Okay on to the podcast episode… First, the outline
Grabbing a few quotes from the book to talk about while writing. Aiming for three.
“One of the greatest mistakes you can make in life is assuming all your thoughts are true.”
A lot of these thoughts are formed pretty early from parents and slowly the influence transfers from parents to friends.
A side quest…
“My life is dope and I do dope shit.”
This is not Jon Acuff’s quote (though he does have a cool life writing books and then talking about them). It’s from a Jimmy Fallon interview with Dave Chappelle where he talks about something Kanye said to him.
“I’m watching sketches that no one’s seen before. Because my life is dope and I do dope shit.”
(P.S. go take a moment to listen to Kanye’s “The Food” performance. And then his “Everything I Am” performance on SNL when he messes up and freestyles the rest.)
Okay I only meant to spend 8 minutes on this outline grabbing quotes but it’s one of those where connections come to mind. The Roots are Jimmy Fallon’s show band.
Questlove from The Roots has a book on creativity called Creative Quest. And here’s what he says about his other gig, DJing live shows. (I went to one of his sets at Brooklyn Bowl on Valentine’s Day when I was single so that was awesome/not awesome.)
Questlove talks about moving people with his music:
And in the same way, this is the sort of thing you can learn to do with your inner voice.
“I’ve got a wave of dread scheduled for this Saturday at 2 p.m.!” Is that what you did, or did those thoughts just show up unexpectedly, not at all connected to anything else you were doing at the time?
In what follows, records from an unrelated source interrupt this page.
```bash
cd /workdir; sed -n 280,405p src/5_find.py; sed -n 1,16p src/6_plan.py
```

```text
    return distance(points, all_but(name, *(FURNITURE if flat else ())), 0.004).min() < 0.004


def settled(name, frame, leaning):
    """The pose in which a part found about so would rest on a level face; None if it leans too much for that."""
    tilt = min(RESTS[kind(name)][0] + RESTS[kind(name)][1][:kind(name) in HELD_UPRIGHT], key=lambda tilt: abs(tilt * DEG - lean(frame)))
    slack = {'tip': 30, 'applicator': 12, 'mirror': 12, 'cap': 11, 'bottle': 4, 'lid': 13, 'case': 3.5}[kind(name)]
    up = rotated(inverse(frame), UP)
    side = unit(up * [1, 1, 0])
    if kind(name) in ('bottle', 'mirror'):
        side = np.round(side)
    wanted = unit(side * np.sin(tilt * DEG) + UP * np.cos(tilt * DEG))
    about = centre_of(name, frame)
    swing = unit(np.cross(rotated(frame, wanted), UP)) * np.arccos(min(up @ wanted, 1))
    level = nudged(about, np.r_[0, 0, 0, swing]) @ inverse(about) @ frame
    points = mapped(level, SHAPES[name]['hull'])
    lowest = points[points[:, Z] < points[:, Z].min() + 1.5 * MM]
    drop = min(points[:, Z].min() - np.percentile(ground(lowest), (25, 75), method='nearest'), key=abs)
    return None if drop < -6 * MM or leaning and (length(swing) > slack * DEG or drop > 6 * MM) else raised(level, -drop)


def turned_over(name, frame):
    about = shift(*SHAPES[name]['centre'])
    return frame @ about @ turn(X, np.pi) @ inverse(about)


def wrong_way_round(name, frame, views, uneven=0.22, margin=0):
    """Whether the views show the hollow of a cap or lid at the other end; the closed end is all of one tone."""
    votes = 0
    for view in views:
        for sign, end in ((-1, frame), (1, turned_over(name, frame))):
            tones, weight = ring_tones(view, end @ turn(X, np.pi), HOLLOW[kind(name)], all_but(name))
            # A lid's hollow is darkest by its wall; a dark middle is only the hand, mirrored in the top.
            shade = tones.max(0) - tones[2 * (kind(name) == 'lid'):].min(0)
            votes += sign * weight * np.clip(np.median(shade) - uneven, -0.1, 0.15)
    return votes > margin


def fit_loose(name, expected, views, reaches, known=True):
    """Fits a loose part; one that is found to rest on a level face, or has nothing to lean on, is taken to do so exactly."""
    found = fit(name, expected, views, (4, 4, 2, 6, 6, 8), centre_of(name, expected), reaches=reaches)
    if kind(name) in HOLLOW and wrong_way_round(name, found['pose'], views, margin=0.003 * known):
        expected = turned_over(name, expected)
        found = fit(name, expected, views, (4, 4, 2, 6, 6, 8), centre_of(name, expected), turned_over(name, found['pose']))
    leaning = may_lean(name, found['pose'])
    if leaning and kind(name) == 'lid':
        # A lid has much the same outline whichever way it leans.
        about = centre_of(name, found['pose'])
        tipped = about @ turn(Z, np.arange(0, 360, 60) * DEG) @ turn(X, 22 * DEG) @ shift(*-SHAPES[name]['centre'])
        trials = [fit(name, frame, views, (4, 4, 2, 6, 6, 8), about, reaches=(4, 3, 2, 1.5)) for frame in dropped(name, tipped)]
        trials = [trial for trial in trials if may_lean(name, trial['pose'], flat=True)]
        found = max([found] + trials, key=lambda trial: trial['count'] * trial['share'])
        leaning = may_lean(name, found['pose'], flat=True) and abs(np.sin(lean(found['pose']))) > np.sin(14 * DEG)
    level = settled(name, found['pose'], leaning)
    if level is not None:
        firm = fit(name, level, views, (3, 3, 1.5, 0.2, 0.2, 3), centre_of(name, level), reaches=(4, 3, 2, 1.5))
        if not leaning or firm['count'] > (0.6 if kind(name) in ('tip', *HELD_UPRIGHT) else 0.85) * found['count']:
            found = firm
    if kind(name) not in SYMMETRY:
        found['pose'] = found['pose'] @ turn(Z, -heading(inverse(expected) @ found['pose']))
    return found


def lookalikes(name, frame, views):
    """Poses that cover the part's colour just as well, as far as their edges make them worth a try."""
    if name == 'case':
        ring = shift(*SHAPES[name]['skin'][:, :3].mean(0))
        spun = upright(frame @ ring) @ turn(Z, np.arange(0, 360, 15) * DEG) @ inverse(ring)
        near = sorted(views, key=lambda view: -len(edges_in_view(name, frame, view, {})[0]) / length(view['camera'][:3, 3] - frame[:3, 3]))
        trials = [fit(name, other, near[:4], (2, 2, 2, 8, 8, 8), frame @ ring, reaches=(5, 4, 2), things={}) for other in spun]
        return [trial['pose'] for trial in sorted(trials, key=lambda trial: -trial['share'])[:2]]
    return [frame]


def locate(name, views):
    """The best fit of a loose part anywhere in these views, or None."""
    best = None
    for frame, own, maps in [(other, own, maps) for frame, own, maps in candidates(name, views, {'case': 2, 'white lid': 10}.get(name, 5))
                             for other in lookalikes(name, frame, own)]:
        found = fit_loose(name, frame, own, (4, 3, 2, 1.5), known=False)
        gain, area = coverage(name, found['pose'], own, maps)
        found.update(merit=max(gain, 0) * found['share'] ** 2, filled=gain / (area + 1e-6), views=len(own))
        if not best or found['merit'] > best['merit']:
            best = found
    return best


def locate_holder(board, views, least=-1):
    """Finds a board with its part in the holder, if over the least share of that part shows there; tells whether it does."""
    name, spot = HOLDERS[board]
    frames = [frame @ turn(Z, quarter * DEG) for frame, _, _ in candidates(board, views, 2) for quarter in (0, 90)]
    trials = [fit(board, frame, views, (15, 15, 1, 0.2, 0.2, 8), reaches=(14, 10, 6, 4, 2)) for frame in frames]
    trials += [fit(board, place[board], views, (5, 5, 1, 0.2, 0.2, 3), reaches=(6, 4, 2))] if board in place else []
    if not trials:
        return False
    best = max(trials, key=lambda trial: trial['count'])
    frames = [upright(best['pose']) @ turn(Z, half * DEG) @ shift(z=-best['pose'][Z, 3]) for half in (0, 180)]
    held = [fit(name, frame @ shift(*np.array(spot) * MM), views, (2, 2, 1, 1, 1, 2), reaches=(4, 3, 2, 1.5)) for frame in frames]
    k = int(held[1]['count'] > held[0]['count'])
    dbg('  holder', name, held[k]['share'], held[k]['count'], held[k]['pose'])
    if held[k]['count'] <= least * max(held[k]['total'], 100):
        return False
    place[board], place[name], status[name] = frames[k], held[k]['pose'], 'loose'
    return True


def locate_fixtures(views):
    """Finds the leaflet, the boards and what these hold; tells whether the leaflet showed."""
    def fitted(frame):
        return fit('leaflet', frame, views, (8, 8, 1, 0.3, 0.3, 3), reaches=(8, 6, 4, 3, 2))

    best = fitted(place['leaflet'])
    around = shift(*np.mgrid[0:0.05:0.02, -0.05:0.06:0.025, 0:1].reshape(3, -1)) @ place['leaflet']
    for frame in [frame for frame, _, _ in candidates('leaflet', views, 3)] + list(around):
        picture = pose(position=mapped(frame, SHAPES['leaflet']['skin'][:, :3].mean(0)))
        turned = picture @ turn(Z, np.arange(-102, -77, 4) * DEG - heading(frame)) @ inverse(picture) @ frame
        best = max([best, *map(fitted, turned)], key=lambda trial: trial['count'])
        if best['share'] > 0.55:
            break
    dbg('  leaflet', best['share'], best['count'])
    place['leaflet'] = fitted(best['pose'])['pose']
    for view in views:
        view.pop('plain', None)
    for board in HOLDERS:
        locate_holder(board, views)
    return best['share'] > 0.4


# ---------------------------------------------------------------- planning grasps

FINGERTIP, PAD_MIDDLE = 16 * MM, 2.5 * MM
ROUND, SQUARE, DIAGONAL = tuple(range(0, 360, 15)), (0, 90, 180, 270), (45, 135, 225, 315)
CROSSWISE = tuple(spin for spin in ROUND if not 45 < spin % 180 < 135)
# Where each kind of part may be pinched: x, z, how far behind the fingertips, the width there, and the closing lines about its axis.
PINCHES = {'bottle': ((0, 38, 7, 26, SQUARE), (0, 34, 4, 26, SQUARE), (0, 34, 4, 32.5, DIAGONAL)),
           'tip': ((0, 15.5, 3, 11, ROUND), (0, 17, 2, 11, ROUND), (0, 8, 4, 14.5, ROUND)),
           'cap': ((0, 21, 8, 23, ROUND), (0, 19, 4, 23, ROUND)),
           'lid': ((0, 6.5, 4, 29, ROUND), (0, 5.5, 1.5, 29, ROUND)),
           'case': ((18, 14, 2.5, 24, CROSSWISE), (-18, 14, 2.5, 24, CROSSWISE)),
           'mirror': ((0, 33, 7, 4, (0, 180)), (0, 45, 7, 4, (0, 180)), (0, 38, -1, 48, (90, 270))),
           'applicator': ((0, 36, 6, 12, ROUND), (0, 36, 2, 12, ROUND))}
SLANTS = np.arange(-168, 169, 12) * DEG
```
Those are called broken soundtracks, negative stories you tell yourself about yourself and your world. They play automatically without any invitation or effort from you. Fear does not take work. Doubt does not take work. Insecurity does not take work.
Retire Replace Repeat
Three actions to remember.
There are three actions to change your thoughts from a super problem into a superpower:
- Retire your broken soundtracks.
- Replace them with new ones.
- Repeat them until they’re as automatic as the old ones.
Retire. Replace. Repeat.
Similar to a bad habit, it’s hard to just turn the thing off cold turkey. You need to recognize it happening and then replace it. What’s triggering your negative thought and what’s a different true thought you can replace it with?
Something that’s been useful for me is changing “I don’t have time to work out” to “A little bit is better than none. What movement can I do with the time I have?”
Recording this episode
Talking about re-framing is helpful because I’ve been trying to re-frame my thinking around things that I’m making.
In particular, this podcast.
It’s the most fun creative outlet for me. Just writing this outline and adding links and things reminds me of the joy that I had growing up with a WordPress blog. Sharing random things that come to mind and massaging them a little bit so that they’re a little less random.
Some types of writing are hard. This type of writing is energizing and fun.
And I’m remembering something that Jack Butcher talked about in a Visualize Value office hours a few weeks ago. Hard work does not mean something is valuable. And fun, light work does not mean it’s not valuable.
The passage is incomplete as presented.